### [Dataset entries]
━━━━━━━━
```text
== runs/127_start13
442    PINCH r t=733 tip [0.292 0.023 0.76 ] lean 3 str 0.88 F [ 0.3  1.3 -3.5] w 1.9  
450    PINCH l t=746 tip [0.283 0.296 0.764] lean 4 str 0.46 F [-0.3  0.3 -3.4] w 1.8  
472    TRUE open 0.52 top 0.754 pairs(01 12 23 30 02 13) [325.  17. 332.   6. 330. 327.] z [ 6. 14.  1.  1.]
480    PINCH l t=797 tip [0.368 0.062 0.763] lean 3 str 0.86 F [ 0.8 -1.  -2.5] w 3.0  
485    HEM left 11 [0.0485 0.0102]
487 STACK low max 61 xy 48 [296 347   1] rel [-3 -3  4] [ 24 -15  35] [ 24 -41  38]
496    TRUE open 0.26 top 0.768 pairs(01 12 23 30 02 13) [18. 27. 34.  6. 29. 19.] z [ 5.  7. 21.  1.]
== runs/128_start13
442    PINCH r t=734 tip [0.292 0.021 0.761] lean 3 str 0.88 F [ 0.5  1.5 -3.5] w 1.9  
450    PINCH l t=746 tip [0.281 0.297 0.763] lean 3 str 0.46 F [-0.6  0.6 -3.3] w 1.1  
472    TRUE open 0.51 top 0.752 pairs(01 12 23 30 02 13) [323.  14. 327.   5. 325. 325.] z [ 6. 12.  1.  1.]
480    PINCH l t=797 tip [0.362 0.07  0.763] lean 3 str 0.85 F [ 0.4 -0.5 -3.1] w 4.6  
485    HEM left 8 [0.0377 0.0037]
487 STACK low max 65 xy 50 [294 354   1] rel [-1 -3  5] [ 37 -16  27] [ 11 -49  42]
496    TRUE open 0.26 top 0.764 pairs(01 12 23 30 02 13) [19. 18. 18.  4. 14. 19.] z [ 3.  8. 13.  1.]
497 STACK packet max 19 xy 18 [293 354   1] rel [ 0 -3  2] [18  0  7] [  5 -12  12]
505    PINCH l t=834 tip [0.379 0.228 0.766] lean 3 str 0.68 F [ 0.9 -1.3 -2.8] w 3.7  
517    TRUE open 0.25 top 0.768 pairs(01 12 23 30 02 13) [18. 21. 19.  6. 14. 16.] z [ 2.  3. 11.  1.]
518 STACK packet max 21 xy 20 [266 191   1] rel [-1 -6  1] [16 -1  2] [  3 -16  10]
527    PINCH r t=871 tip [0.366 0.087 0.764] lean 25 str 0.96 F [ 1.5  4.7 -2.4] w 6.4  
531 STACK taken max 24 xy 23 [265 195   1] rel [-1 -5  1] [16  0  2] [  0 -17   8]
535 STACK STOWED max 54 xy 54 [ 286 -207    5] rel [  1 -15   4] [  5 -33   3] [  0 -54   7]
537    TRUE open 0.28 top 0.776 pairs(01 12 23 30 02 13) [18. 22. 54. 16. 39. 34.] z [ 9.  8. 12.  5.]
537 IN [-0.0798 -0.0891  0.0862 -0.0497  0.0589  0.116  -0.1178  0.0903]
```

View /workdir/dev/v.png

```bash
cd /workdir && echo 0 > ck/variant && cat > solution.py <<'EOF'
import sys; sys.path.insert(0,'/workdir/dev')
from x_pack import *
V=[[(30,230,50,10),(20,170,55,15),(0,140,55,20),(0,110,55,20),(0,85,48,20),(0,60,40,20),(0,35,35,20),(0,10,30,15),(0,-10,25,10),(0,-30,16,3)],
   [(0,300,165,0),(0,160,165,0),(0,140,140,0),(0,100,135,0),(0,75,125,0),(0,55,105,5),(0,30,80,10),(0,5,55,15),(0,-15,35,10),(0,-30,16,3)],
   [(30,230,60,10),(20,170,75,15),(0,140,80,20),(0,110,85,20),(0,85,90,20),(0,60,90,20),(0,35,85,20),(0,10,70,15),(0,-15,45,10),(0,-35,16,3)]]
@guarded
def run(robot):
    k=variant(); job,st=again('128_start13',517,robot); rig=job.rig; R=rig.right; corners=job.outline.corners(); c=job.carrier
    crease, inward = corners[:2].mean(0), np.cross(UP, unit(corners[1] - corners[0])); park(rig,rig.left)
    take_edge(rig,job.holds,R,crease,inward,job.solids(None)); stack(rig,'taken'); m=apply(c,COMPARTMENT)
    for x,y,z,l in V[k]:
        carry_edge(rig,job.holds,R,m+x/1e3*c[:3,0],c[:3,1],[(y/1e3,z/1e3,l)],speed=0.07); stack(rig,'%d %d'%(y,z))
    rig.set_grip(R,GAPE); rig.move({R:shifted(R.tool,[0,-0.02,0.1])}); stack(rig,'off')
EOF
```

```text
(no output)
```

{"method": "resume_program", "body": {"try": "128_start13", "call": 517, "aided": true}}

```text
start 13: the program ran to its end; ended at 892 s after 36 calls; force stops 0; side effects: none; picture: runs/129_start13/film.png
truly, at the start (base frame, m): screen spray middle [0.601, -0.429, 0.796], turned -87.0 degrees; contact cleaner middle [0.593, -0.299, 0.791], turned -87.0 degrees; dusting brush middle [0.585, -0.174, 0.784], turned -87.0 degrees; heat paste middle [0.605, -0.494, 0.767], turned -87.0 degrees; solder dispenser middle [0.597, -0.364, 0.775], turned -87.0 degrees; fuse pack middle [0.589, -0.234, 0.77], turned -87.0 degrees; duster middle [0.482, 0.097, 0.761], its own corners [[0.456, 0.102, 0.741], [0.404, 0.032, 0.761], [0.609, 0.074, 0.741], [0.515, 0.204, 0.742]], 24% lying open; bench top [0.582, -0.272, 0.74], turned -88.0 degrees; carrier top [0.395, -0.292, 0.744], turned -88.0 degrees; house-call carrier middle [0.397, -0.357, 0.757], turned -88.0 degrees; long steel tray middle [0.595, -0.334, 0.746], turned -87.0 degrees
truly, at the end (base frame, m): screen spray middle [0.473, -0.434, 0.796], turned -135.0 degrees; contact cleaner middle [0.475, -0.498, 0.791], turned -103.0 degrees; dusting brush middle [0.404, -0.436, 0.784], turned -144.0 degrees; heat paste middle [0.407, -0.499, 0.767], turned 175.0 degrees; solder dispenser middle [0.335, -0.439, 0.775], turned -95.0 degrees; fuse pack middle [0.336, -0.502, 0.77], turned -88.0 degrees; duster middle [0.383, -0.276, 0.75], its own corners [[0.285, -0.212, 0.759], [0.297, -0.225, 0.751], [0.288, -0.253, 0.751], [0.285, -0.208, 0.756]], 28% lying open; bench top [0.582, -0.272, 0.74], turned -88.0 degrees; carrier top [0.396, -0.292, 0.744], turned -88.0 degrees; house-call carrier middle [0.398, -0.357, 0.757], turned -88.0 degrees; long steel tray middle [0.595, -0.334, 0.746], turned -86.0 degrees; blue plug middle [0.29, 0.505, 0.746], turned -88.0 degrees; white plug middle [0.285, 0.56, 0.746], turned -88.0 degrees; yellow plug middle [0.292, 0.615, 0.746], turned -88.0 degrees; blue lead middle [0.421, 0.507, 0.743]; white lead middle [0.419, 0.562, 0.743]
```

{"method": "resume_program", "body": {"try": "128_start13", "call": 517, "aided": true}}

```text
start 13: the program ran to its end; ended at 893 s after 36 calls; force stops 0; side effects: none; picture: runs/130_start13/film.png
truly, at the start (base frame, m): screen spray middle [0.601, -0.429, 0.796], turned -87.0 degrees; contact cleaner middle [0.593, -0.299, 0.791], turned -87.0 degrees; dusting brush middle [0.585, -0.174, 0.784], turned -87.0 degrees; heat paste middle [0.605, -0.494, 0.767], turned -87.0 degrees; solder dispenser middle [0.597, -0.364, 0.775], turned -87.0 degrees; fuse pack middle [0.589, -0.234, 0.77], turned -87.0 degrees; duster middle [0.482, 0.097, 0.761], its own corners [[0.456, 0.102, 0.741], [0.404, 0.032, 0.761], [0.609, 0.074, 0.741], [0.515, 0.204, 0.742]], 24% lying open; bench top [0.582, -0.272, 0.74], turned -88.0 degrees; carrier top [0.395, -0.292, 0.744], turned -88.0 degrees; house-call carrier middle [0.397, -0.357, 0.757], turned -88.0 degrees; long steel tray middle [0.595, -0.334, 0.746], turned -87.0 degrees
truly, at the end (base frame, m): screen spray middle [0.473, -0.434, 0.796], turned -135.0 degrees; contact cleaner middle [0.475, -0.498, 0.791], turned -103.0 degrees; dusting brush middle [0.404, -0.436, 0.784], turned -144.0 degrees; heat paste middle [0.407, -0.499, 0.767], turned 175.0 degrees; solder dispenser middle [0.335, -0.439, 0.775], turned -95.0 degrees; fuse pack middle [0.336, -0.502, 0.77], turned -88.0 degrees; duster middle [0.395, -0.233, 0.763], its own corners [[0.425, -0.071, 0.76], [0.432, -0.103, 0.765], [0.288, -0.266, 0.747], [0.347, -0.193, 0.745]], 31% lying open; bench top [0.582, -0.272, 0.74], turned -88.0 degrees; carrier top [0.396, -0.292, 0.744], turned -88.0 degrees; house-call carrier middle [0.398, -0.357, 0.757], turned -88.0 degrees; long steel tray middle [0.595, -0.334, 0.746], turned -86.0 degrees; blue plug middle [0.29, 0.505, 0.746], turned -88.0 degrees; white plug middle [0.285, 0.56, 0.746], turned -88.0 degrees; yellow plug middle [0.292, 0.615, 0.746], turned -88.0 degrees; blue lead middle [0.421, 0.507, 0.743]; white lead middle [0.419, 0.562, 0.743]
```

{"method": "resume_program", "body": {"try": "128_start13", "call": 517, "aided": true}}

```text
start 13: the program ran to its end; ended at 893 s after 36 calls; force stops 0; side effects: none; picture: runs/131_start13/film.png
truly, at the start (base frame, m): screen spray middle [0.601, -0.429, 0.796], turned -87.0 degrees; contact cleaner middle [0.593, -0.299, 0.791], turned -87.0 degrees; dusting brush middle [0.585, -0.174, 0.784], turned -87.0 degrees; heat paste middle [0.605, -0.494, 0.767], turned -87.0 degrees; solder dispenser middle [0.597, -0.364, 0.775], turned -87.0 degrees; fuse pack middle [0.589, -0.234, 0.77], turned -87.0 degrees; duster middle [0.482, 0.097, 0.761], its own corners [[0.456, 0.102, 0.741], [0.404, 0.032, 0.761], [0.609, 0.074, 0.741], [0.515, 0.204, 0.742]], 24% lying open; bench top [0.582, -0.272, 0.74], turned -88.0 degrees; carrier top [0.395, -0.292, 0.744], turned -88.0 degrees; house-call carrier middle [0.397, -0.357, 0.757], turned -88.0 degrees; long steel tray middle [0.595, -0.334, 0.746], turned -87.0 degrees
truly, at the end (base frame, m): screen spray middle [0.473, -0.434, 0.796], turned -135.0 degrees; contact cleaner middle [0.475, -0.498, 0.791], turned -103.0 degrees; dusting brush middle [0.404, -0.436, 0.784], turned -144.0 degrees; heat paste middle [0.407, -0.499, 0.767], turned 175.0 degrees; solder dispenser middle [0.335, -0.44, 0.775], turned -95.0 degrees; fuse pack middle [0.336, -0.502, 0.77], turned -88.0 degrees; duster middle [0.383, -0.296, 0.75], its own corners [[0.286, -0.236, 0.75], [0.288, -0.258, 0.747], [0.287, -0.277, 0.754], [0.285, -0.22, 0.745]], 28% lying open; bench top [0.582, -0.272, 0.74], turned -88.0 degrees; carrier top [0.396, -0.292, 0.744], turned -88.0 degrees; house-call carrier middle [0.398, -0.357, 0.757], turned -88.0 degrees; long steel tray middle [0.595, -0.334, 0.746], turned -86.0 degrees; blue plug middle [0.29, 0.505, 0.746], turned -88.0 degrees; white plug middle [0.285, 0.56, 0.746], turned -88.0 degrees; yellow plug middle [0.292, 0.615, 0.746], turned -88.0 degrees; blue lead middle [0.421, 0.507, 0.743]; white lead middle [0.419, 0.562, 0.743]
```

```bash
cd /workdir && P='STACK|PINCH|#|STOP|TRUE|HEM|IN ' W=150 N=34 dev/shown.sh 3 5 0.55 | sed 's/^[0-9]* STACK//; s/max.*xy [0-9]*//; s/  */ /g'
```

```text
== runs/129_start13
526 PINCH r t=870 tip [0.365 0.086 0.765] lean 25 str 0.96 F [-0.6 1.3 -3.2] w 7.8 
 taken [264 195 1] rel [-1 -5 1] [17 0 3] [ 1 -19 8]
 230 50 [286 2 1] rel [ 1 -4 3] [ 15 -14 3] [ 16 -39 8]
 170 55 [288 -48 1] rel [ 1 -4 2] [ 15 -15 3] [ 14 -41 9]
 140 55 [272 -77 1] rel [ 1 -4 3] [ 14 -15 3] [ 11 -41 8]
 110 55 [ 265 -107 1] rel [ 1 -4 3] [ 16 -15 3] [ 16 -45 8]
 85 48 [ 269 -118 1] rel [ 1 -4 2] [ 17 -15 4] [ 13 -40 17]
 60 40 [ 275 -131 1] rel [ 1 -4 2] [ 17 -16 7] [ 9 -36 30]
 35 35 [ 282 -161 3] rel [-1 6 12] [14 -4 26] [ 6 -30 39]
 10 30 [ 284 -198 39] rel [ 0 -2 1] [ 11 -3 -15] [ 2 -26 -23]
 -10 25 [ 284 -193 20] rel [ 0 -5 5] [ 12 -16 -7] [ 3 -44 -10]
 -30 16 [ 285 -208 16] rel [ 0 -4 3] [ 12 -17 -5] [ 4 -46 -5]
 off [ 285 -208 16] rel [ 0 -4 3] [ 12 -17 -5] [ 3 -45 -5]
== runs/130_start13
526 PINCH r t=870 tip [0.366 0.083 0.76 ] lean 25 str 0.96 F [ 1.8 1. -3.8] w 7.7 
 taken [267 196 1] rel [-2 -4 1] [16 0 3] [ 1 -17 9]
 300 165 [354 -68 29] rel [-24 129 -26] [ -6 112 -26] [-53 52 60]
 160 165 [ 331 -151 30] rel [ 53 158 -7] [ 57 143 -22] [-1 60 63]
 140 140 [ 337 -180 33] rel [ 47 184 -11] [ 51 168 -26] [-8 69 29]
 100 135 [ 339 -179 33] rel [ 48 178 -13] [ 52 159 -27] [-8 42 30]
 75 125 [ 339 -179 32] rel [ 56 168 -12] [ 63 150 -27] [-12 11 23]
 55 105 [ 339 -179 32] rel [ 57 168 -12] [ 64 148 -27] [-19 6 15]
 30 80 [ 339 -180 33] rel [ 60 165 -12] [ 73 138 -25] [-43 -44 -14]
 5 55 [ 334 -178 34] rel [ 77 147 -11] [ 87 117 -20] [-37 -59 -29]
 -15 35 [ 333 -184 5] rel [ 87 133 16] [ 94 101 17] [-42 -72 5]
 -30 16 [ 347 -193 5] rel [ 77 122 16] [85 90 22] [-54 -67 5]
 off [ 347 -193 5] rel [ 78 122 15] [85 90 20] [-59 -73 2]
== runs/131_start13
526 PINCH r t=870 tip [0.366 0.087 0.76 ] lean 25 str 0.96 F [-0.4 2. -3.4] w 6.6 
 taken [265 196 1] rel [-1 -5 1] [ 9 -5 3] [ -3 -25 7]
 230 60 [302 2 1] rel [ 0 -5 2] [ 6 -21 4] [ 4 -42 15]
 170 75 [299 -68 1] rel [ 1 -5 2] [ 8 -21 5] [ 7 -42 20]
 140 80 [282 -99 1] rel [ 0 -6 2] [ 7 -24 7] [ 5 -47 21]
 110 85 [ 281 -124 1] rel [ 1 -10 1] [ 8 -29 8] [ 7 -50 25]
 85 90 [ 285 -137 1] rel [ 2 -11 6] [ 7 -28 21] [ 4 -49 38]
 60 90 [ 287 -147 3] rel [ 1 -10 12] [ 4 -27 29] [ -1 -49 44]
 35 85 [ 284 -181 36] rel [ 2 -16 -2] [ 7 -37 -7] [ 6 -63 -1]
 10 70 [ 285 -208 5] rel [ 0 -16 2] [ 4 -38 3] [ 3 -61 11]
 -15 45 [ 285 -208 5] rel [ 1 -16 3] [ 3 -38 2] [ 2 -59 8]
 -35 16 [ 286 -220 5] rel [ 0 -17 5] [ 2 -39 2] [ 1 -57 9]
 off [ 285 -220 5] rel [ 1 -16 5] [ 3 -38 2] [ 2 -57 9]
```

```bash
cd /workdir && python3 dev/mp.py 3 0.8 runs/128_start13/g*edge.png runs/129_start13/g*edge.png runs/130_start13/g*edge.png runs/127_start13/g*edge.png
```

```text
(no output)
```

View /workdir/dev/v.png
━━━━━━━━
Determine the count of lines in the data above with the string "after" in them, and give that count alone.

3